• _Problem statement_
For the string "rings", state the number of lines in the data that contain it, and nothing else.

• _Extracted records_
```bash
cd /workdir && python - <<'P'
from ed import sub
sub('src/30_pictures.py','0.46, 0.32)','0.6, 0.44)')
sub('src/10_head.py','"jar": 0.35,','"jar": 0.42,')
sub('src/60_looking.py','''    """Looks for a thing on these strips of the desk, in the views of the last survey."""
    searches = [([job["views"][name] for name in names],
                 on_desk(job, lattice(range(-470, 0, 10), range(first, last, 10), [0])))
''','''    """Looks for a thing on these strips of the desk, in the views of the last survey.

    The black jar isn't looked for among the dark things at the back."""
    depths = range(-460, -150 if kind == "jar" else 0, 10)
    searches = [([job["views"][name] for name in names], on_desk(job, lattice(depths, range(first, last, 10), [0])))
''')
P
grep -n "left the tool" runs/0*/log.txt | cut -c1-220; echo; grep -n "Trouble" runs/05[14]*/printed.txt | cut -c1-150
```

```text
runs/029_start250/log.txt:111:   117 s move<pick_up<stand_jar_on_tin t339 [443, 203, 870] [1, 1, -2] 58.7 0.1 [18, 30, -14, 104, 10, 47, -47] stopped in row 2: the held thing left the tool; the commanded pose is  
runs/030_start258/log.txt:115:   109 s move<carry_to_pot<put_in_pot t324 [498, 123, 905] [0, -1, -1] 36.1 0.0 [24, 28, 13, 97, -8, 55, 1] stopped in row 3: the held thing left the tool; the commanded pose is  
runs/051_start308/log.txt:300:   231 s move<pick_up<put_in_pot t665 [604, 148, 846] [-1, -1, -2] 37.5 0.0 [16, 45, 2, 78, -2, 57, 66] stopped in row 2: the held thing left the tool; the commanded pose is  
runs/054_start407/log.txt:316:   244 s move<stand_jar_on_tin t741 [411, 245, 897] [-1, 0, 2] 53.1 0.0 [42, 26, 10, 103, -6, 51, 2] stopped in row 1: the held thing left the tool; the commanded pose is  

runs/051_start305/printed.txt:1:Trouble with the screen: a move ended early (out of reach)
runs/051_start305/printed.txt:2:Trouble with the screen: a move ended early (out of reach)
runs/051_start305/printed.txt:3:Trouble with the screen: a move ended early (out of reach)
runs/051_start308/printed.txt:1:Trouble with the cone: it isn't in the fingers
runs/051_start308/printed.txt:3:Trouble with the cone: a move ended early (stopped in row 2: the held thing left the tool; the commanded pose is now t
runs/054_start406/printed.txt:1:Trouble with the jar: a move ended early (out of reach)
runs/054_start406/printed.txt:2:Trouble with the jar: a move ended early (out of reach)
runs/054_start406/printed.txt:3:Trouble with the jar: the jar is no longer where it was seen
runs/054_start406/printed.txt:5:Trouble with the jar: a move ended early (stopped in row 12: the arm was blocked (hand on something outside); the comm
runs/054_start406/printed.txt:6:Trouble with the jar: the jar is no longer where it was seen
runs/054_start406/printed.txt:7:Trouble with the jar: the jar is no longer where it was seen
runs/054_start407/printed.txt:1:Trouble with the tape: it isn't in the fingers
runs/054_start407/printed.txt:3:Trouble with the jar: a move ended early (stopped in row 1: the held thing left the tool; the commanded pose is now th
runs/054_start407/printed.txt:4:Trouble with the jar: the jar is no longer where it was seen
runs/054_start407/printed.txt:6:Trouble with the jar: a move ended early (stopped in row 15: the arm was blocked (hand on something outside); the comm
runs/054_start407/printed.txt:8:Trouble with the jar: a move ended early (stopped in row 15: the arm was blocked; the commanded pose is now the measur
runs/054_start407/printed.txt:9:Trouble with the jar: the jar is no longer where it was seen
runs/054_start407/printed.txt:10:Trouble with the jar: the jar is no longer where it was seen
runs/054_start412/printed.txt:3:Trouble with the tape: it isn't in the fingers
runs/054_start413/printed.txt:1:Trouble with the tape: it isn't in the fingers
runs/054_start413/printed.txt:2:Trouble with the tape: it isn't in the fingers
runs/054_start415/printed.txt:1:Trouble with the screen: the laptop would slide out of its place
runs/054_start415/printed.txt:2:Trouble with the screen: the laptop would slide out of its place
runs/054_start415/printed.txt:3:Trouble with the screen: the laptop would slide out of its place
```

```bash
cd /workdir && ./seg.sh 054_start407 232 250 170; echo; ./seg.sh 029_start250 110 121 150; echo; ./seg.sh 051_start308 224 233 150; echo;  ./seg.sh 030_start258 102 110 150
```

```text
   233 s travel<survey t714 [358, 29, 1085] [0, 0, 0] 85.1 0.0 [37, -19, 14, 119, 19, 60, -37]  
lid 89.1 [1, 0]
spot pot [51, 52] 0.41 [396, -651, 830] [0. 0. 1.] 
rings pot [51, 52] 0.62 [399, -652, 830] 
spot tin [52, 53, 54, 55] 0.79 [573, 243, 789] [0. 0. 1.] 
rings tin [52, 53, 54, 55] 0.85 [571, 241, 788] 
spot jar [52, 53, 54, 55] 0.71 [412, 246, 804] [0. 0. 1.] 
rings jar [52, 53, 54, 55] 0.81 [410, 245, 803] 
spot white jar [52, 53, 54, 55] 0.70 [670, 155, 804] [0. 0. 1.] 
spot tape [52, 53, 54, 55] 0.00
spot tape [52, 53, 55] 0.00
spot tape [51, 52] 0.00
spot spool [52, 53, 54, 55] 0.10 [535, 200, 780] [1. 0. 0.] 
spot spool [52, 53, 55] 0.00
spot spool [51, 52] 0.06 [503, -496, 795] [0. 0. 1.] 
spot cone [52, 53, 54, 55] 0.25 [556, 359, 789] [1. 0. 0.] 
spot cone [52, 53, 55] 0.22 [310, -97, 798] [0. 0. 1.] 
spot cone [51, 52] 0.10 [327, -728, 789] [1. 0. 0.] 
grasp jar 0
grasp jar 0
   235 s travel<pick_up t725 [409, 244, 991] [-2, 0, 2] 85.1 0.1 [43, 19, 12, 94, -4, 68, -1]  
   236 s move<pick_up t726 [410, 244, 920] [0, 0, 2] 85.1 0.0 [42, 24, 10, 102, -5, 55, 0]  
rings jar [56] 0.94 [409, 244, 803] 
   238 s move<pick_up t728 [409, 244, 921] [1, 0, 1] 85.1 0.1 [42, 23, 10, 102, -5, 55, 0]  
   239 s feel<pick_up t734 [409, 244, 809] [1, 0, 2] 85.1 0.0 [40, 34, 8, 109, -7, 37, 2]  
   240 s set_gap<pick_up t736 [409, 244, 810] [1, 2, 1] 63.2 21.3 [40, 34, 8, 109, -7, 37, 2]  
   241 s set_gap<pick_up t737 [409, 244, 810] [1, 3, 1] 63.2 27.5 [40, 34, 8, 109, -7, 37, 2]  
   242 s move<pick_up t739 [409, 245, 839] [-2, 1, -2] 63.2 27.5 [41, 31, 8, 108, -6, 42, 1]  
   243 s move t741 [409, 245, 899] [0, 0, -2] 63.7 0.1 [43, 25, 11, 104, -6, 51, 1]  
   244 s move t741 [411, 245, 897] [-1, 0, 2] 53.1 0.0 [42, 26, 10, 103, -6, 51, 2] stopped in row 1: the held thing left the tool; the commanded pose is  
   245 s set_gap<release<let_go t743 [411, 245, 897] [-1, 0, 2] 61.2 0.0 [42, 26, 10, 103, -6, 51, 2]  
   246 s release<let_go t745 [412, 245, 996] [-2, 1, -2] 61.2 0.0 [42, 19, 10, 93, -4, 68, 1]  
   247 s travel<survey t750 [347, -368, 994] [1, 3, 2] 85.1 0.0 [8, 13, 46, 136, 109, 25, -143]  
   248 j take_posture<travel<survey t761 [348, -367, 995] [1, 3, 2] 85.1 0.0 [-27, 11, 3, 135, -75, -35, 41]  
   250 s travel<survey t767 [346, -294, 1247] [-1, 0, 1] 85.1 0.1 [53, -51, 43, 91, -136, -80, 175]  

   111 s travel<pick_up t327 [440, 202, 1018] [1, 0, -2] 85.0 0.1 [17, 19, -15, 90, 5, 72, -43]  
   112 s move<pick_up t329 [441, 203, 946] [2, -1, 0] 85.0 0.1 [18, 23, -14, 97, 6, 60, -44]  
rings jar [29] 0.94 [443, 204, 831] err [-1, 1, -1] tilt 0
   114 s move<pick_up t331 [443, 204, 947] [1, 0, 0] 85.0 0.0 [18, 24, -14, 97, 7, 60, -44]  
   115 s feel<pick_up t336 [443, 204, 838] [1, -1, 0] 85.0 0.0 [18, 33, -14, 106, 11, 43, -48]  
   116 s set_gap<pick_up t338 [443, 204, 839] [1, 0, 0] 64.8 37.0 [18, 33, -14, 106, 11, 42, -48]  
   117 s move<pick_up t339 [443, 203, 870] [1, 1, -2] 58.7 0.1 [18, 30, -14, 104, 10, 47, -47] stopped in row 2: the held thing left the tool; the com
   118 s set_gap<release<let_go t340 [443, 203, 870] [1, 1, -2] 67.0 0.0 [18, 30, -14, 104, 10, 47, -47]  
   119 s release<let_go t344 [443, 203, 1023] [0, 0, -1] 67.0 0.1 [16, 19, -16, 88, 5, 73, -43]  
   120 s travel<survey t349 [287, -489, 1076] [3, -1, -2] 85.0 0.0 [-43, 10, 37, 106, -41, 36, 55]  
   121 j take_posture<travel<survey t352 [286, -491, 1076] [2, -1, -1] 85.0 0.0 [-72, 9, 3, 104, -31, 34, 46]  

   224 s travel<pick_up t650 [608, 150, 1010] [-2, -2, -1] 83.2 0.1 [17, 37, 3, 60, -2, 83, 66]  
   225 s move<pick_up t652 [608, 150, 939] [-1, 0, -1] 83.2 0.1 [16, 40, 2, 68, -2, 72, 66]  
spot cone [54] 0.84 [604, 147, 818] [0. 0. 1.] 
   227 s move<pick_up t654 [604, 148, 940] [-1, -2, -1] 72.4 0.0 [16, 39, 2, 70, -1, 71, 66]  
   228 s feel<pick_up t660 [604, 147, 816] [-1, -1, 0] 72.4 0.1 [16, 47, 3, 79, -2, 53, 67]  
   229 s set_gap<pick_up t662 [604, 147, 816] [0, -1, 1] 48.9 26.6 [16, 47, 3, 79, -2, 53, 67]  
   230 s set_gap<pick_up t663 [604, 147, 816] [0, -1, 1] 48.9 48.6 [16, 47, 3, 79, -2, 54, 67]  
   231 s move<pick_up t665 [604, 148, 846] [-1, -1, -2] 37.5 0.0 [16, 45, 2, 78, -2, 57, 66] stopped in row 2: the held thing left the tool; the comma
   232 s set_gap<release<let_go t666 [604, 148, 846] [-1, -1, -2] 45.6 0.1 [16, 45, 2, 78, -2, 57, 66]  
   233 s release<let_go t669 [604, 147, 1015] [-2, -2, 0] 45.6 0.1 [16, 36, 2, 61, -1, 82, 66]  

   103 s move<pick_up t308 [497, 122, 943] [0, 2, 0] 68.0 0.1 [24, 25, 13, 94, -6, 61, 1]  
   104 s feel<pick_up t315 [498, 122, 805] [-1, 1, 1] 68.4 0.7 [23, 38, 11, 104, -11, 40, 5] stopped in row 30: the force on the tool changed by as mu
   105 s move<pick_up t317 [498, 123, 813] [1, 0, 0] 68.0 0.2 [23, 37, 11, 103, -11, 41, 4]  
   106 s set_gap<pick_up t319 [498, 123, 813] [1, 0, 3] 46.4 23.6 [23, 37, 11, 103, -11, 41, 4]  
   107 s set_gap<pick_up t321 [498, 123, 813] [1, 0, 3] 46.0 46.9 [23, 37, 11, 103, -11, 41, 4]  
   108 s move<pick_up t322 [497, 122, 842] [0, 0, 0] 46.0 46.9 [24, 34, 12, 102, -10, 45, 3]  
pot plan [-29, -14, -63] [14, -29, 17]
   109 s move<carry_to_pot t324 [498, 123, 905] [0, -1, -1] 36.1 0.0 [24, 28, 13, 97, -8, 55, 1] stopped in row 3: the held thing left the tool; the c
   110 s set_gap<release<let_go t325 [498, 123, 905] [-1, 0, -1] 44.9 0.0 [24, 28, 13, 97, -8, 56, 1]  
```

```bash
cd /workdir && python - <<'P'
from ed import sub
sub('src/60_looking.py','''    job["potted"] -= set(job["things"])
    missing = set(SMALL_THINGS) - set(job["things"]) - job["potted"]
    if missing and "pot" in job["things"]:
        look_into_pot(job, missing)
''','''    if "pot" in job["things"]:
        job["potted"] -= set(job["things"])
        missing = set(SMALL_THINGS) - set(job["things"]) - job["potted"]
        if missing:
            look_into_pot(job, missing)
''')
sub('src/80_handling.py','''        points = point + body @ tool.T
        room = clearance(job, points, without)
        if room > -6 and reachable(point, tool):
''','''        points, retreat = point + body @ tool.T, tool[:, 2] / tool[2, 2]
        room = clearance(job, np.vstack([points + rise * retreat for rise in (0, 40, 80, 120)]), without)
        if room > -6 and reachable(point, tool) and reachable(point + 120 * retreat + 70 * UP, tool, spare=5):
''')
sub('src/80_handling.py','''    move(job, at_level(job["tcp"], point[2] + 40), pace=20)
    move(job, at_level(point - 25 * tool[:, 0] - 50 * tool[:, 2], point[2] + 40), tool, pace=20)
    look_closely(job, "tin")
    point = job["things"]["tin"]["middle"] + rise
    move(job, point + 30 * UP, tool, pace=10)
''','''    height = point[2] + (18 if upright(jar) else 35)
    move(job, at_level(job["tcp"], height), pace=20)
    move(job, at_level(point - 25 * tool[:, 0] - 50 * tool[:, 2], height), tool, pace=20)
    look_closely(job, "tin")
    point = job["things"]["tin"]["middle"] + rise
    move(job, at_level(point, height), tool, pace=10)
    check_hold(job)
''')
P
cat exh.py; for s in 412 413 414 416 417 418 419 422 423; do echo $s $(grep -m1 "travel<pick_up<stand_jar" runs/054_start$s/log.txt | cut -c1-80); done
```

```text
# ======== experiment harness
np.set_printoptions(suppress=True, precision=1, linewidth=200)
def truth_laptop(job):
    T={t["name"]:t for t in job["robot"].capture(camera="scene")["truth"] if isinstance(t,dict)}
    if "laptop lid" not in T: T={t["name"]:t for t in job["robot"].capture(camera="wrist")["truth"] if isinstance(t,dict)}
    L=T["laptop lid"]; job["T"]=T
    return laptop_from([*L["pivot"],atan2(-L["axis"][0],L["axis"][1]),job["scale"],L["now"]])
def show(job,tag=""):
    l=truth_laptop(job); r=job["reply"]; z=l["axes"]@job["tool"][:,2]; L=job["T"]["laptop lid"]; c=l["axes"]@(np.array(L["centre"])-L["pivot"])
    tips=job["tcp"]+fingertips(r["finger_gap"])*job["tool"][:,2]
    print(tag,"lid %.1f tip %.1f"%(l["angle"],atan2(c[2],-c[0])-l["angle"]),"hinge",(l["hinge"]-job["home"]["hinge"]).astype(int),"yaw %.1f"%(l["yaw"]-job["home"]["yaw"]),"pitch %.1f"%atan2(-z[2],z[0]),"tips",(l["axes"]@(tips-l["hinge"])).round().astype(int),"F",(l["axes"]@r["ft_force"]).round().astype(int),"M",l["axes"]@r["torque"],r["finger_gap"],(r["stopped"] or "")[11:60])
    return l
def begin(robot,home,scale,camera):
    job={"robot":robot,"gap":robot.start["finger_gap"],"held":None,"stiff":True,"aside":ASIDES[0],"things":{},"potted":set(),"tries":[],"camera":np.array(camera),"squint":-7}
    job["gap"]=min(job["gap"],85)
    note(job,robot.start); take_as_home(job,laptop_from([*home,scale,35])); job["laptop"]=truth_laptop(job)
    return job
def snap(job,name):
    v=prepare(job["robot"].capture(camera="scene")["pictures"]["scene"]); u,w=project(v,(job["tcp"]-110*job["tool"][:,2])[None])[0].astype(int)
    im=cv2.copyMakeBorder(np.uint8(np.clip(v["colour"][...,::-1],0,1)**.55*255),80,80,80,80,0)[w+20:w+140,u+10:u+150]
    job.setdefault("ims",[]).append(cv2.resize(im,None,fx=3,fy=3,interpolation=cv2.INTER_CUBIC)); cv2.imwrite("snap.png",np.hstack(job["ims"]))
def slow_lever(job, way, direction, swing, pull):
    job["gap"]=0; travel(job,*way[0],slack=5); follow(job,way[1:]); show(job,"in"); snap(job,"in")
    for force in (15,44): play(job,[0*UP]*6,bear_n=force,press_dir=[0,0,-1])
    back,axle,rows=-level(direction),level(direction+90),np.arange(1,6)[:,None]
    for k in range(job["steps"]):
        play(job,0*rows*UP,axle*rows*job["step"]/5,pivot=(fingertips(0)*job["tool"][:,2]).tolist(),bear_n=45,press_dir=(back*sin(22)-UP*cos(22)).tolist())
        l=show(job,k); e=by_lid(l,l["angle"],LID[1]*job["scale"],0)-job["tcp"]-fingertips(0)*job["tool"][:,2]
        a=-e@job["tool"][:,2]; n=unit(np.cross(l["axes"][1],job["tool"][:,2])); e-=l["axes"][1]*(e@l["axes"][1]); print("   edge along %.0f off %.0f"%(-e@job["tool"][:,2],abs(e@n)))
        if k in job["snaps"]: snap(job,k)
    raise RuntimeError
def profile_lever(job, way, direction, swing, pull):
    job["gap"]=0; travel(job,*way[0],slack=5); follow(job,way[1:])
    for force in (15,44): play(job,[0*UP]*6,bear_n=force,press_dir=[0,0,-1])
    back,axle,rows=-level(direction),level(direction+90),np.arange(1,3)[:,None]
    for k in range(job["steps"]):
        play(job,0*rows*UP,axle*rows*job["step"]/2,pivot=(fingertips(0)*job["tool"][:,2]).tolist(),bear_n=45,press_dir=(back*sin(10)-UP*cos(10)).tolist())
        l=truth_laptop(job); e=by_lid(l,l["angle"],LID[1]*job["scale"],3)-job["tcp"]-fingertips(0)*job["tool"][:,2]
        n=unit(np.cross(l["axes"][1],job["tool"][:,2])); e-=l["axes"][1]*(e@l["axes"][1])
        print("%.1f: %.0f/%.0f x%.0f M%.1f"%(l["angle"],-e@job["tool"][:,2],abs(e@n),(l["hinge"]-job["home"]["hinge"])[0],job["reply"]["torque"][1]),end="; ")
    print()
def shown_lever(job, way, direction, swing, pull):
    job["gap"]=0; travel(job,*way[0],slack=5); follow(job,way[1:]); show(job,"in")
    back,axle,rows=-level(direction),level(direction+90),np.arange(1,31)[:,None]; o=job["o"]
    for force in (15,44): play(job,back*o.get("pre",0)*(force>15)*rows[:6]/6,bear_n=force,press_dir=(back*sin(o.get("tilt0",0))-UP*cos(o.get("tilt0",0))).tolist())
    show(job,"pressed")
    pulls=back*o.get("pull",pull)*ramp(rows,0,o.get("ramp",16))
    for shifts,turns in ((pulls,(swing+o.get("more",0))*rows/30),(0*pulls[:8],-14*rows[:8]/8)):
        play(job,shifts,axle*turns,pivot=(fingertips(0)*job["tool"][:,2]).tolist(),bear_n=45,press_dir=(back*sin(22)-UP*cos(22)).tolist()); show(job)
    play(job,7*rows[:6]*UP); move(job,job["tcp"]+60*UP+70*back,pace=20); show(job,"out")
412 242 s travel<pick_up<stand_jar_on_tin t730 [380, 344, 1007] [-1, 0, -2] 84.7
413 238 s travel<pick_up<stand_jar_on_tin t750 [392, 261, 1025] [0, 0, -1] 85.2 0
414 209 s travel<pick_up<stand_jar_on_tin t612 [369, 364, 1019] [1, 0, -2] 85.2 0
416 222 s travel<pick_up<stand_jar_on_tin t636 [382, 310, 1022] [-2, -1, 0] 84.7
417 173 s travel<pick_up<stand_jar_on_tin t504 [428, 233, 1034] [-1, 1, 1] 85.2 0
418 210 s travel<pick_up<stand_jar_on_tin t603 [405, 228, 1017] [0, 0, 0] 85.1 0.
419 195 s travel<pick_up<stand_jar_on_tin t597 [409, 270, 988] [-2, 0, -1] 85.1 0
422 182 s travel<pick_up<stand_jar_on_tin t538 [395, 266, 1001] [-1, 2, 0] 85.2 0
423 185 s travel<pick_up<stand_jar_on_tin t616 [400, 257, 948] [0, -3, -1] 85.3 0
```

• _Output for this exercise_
5